Я хотела ответить — что-то простое, твёрдое, честное, но застыла. И тогда Нэв, не отводя взгляда, легко, почти лениво, сказала:
— Демон Вирантиума, — в её голосе не было ни страха, ни преклонения, только сухая осведомлённость. — Убийца магов. Знаменитый Антиванский Ворон, которого боятся все, кто связан с Тенью.
Он впервые усмехнулся, и это была не ухмылка хищника, не жестокая насмешка, а почти человеческая, на миг ослабляющая черты, делая их менее резкими. Я поймала себя на том, что просто смотрю на эту ухмылку, как будто это был не тот самый, что только недавно рвал врагов на части, а кто-то... живой и не такой опасный.
— Можно просто Луканис, — произнёс он, и голос его заскользил, как лезвие по горлу. — Те, кто приходит на помощь, получают такую привилегию.
Я задержала на нём взгляд, но не ответила. Внутри что-то сдвинулось — не страх, не злость, а... произошёл сбой. Я не понимала, почему он говорит так, будто мы знакомы. Почему его голос — как эхо чего-то, что я уже слышала. Почему его взгляд — как крюк, цепляющий не разум, а воспоминание, которого нет.

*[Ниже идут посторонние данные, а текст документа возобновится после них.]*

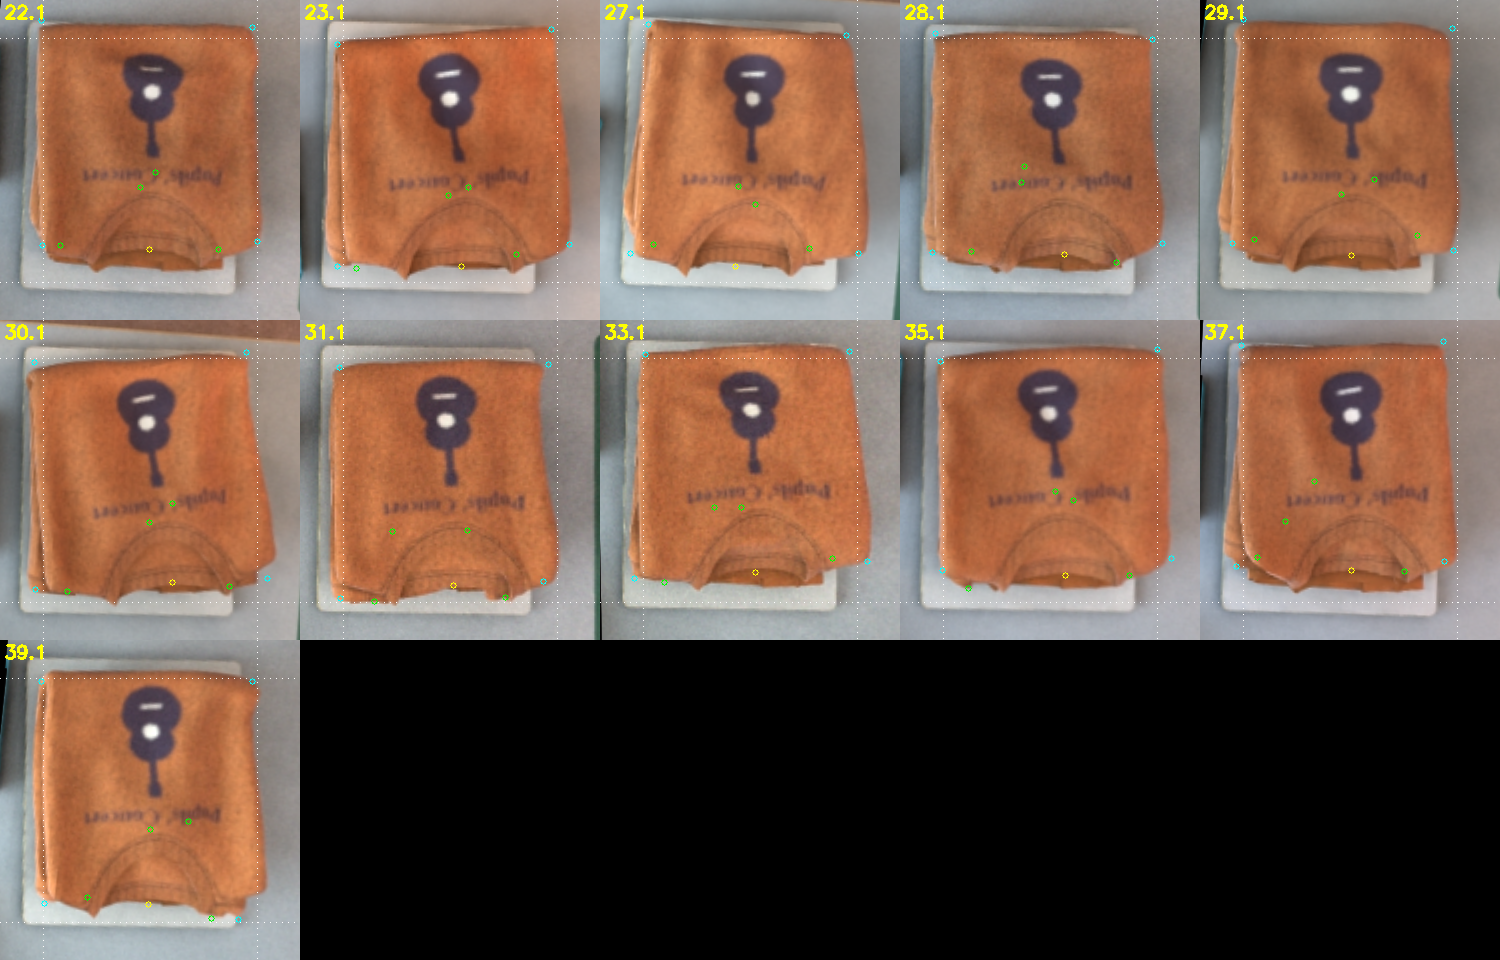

Вдруг мой взгляд зацепился за движение, которое я раньше не замечала. Пространство вокруг дрогнуло, как кожа, под которой вот-вот рванёт вена. Барьер, что должен был сдерживать давление и толщу воды — дал первую трещину. Из неё тянулась солёная вода, почему-то отдающая запахом гнили.
И тогда я резко дёрнула плечом, будто этим движением могла оттолкнуть и растерянность, и чувство, что время утекает, как песок сквозь пальцы.
— Прекрасно, — сказала я жёстко, — думаю, нам стоит поторопиться. Найти твою кровь. Закончить контракт. Я вся пропахла рыбой, и эта вода, что просачивается через барьер... — я скосила взгляд на стены, где в трещинах дрожали потоки воды, — ты уверен, что он выдержит? Хочу выбраться отсюда, пока ещё можно дышать чем-то, кроме гнили. И вообще дышать.
Он опять усмехнулся, повернулся к Нэв и спросил, почти шутливо:
— Она всегда так ворчит?
Нэв фыркнула, скрестив руки на груди.
— Обычно нет, — с тенью усмешки сказала она. — Это, пожалуй, самое многословное, что я слышала от неё. Ты произвёл впечатление. Ты... или эта тюрьма.
Я не ответила. Да, я не любила слова. Они слишком часто ничего не значили. Действия значили больше. Но в этом месте, среди этих камней, рядом с этим человеком, вытягивались наружу эмоции, которые я старалась прятать глубже, старалась не замечать. Он был... живым. Слишком живым. И потому — опасным. А ещё именно Зов привёл меня к нему.
Я прошла мимо него, в сторону, где был единственный проход, кроме того, через который мы попали в этот зал.
— Мы идём? — бросила я через плечо, не оборачиваясь. — Или ты предпочитаешь поболтать ещё немного о моей ворчливости, пока барьер окончательно не рухнет? И, напомни, кого мы ищем, помимо крови?
Он качнул головой, и на миг в его глазах, тёмных, чуть тронутых пурпурным отсветом, сверкнула ярость, но не к нам, а к тому, кто держал его тут всё это время.
— Каливан, — произнёс он. — Он мой контракт. И он умрёт.